Tailândia lamenta 36 mortos em ataque a creche


Famílias devastadas no nordeste da Tailândia estão de luto pelas crianças da creche e outras vítimas mortas por um policial demitido no tiroteio mais mortal do país.

Pelo menos 24 das 36 pessoas baleadas ou esfaqueadas até a morte na pequena cidade de Uthai Sawan eram crianças.

Na manhã de sexta-feira, representantes da realeza e do governo fizeram filas para colocar coroas de flores nas mesas cerimoniais em frente à porta principal do Centro de Desenvolvimento Infantil.

Eles foram seguidos por familiares chorando, que juntaram as mãos em oração antes de colocar flores brancas no chão de madeira.


Seksan Sriraj, 28, coloca flores durante uma cerimônia para os mortos (Sakchai Lalit/AP)

“Chorei até não ter mais lágrimas saindo dos meus olhos. Eles estão correndo pelo meu coração”, disse Seksan Sriraj, 28, cuja esposa grávida era professora no centro e deveria dar à luz este mês.

“Minha esposa e meu filho foram para um lugar tranquilo. Estou vivo e terei que viver. Se eu não puder continuar, minha esposa e meu filho ficarão preocupados comigo e não renascerão na próxima vida. É sobre isso.”

Muitos familiares se reuniram em frente à creche para iniciar o processo de pedido de indenização e psicólogos também foram encaminhados ao local para auxiliá-los.

Sete das 10 pessoas feridas estavam sendo tratadas no hospital na sexta-feira.

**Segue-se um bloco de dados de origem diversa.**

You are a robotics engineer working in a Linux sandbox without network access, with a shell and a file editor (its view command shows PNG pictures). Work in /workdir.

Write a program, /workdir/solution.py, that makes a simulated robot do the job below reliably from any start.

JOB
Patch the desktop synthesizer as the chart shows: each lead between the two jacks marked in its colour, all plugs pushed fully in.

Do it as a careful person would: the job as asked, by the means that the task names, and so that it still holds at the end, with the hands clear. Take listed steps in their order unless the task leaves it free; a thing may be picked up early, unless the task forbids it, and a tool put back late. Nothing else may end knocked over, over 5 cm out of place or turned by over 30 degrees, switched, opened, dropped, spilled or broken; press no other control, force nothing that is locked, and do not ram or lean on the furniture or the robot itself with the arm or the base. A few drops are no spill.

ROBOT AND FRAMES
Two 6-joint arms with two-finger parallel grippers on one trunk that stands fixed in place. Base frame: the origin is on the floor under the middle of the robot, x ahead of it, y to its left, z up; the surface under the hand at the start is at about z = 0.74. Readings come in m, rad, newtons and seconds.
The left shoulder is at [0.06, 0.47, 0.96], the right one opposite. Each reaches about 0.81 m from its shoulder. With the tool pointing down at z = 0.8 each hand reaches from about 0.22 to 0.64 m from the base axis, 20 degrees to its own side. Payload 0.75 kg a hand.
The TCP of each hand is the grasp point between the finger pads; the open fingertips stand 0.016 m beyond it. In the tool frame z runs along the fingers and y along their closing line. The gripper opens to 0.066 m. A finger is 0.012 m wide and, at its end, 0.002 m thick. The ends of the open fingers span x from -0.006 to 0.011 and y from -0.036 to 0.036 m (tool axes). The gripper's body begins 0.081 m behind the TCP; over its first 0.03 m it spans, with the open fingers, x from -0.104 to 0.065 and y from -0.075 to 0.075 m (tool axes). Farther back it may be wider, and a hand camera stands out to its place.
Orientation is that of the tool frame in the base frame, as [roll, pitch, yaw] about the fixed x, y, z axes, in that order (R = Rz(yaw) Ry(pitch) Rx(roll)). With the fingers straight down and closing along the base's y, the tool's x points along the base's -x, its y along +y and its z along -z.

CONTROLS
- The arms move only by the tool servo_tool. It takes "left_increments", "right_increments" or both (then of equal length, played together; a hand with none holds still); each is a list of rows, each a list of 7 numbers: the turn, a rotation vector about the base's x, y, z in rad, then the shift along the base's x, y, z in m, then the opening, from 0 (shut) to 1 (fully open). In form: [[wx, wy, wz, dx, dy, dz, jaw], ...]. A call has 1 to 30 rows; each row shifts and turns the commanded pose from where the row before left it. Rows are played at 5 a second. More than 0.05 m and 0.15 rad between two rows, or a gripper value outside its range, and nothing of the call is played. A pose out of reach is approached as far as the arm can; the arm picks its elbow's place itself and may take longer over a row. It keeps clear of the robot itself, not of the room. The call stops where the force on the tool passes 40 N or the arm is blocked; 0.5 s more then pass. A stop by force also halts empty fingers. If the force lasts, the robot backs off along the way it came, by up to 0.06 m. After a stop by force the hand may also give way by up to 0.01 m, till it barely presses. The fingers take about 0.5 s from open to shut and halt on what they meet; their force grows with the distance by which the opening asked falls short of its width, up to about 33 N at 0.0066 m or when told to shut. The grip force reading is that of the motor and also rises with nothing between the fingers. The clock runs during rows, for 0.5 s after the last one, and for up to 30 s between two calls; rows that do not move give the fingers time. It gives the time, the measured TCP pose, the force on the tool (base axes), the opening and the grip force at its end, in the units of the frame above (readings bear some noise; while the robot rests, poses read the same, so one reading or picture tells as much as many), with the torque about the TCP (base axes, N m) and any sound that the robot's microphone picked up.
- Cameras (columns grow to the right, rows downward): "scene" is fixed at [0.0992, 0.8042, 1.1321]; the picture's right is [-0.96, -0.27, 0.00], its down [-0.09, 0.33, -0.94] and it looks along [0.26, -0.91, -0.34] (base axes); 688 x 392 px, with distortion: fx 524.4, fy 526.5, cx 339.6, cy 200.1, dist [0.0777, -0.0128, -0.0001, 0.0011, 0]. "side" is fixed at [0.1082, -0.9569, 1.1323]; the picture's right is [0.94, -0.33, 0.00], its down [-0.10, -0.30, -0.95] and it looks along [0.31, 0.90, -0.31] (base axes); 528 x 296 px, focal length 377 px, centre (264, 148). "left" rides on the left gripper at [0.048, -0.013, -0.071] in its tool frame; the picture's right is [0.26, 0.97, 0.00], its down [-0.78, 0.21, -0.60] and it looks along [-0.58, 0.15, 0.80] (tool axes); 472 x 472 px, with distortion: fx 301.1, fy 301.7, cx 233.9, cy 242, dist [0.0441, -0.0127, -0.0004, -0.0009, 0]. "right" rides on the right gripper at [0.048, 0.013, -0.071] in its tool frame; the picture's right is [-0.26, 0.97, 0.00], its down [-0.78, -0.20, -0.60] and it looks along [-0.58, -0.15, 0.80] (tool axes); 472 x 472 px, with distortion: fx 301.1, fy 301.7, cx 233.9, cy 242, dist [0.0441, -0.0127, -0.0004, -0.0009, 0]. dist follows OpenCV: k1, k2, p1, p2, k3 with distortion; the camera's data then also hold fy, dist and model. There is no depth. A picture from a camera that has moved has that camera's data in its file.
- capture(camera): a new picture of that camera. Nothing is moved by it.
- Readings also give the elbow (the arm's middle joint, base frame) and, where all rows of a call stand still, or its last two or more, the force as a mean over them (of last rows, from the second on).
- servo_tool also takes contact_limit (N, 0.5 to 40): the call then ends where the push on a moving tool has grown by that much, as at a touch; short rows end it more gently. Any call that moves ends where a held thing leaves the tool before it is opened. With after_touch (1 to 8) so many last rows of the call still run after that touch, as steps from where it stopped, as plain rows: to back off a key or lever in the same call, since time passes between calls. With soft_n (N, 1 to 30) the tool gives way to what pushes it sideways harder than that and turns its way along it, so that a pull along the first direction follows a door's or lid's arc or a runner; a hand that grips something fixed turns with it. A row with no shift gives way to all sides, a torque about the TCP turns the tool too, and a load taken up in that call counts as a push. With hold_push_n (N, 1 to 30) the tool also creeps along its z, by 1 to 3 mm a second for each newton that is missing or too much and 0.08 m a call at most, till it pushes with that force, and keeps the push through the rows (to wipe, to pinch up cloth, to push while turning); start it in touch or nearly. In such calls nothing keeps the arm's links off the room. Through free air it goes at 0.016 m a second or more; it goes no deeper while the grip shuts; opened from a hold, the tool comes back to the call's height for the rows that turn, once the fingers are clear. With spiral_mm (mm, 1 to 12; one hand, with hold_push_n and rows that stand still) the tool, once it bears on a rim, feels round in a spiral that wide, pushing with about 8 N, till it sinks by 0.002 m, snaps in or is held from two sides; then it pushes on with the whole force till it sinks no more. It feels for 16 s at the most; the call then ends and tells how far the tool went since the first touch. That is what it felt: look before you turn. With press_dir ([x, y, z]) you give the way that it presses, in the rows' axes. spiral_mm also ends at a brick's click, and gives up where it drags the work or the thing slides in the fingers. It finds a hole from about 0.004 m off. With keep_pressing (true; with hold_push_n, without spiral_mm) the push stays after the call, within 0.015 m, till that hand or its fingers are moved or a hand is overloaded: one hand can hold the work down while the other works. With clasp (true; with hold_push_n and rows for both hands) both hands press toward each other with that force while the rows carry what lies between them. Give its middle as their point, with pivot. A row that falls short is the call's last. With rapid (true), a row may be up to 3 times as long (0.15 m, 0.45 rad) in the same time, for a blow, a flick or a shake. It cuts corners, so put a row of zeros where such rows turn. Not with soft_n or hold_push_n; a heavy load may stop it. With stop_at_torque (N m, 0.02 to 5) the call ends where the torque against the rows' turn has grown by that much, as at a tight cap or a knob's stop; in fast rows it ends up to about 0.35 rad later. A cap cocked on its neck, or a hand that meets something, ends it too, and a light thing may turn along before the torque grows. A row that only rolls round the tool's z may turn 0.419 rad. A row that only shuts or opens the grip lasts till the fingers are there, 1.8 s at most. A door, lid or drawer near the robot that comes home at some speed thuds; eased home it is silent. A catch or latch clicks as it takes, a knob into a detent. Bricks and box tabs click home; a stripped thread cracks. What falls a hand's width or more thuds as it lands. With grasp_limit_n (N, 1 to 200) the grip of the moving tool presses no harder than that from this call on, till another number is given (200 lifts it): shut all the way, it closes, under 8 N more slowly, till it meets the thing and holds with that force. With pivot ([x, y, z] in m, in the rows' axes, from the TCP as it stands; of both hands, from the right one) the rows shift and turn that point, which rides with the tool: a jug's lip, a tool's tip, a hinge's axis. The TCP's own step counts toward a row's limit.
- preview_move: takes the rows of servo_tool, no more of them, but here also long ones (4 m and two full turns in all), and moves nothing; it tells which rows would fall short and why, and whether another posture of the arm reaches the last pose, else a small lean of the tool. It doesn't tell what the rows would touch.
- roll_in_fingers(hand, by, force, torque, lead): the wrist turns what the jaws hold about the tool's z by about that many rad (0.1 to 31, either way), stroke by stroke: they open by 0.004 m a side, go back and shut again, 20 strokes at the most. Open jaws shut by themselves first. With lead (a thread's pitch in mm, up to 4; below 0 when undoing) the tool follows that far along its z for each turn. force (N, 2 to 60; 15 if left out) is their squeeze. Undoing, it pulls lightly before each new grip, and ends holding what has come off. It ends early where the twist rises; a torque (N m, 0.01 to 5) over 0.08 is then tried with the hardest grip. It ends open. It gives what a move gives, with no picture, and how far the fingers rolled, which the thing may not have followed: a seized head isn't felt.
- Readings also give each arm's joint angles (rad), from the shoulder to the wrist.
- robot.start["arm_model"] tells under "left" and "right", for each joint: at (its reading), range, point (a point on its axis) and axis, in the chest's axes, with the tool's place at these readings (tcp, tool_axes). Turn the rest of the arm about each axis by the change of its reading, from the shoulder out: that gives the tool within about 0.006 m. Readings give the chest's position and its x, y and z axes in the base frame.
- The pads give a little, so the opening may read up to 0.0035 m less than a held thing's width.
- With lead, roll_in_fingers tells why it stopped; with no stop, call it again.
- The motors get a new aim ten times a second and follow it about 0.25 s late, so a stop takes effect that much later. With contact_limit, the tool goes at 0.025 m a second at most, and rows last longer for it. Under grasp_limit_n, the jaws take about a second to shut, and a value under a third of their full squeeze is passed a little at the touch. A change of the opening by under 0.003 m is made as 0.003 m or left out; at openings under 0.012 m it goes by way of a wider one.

Espera-se que o rei da Tailândia Maha Vajiralongkorn e a rainha Suthida visitem dois hospitais que tratam os feridos, e o primeiro-ministro Prayuth Chan-ocha deve visitar o berçário e os hospitais. Uma vigília foi planejada em um parque central de Bangkok.


Um parente reza durante uma cerimônia pelos mortos a tiros (Sakchai Lalit/AP)

Quando perguntado se ele achava que a creche era segura o suficiente, Seksan observou que o agressor era um policial. “Ele veio para fazer o que tinha em mente e estava determinado a fazê-lo. Acho que todos fizeram o melhor que podiam”.

A polícia especulou que o atirador tinha como alvo o centro porque estava perto de sua casa.

Eles o identificaram como Panya Kamrap, 34, um ex-sargento de polícia demitido no início deste ano por causa de uma acusação de drogas envolvendo metanfetamina. Ele deveria comparecer ao tribunal na sexta-feira.

Testemunhas disseram que o agressor saiu de um carro e atirou em um homem e uma criança em frente ao prédio antes de caminhar em direção à sala de aula.

Os professores da creche trancaram a porta da frente de vidro, mas o atirador atirou e chutou para passar por ela.

As crianças, principalmente de dois e três anos, estavam tirando uma soneca à tarde.


Parentes e amigos limpam os olhos (Sakchai Lalit/AP)

Panya tirou a própria vida depois de matar sua esposa e filho em casa.

Nopparat Langkapin, uma autoridade local em Uthai Sawan, disse que as vítimas eram “todas crianças de nossa comunidade”.

“Parentes, familiares e amigos próximos estão profundamente tristes com este incidente. E todos nós sentimos isso em toda a comunidade muito rapidamente. A maioria de nós está se sentindo deprimida e triste porque eles são nossos filhos”, disse ele.

O ataque ocorreu na província de Nongbua Lamphu, uma das regiões mais pobres do país.

Em entrevista à Amarin TV, Satita Boonsom, babá da creche, disse que o atirador ao chegar ao local atirou em uma criança e seu pai em frente ao prédio antes de caminhar em direção à sala de aula.

Ela disse que os professores trancaram a porta, mas ele forçou a entrada e atacou as crianças e os professores com uma faca e uma arma de fogo.

Ela disse que o centro geralmente tem cerca de 70 a 80 crianças, mas havia menos no momento do ataque porque o semestre estava fechado para crianças mais velhas.

“Eles não teriam sobrevivido”, disse ela.
Tiroteios em massa são raros, mas não inéditos na Tailândia, que tem uma das maiores taxas de posse de armas civis na Ásia, com 15,1 armas por 100 habitantes em comparação com apenas 0,3 em Cingapura e 0,25 no Japão.

Isso ainda é muito menor do que a taxa dos EUA de 120,5 por 100 pessoas, de acordo com uma pesquisa de 2017 da organização sem fins lucrativos GunPolicy.org da Austrália.

Os EUA e a Austrália expressaram simpatia e solidariedade.

“Todos os australianos enviam seu amor e condolências”, tuitou o primeiro-ministro australiano Anthony Albanese.

“Esta violência é sem sentido e de partir o coração”, disse o secretário de Estado dos EUA, Antony Blinken.